Tastes and trends are complicated: some music is celebrated and studied, while other music is ignored. Even when the reasons seem obvious, they always involve a mix of factors—power, money, race, gender, ability, ambition, desire—and in hindsight often seem misguided, unfair or ridiculous.
Ferdinand “Jelly Roll” Morton is remembered in jazz history as a foundational composer and musician, a reputation established by scholars more than half a century ago. How does Morton’s story change if we look at him through a different filter, as an early figure in the history of rap? Pursuing that question leads in surprising directions, back to eighteenth-century Scotland, and solves a longtime mystery about his theme song and nickname.

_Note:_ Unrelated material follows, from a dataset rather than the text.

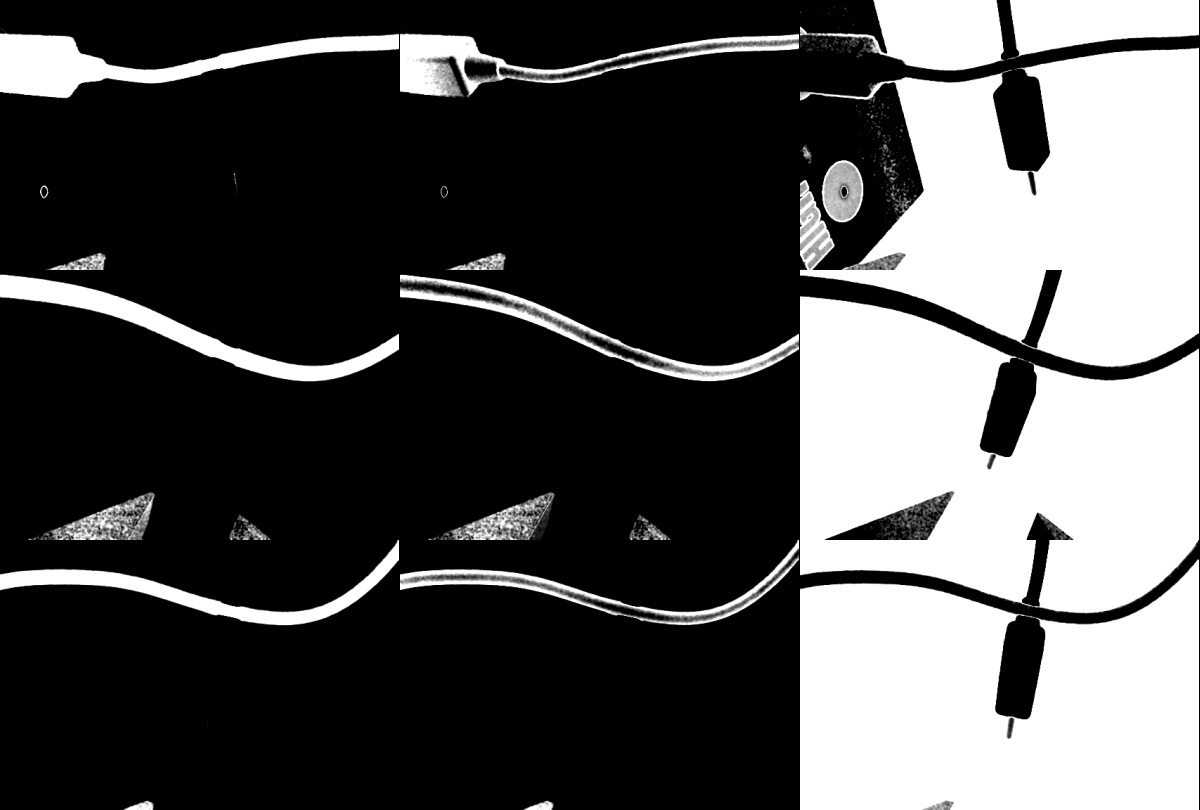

It also leads to broader questions about why some of his most historically significant recordings were suppressed until the 1980s, and what else was obscured or destroyed in that process.
Those questions in turn lead to what we are suppressing, misunderstanding, or ignoring in the present—for example, the fact that despite Katy Perry’s extraordinary worldwide popularity, many professors of popular music seem comfortable dismissing her with the scholarly equivalent of “yuck.” Exploring and querying the forbidden is tricky, but in a time of fierce battles on and off campus about censorship, shaming, cultural appropriation and political correctness, it is particularly relevant to our work and in our lives.
ELIJAH WALD is a musician and writer whose books include Escaping the Delta: Robert Johnson and the Invention of the Blues; How the Beatles Destroyed Rock ’n’ Roll: A History of American Popular Music among others. He holds a Ph.D. in musicology and sociolinguistics and his multiple awards include a 2002 Grammy.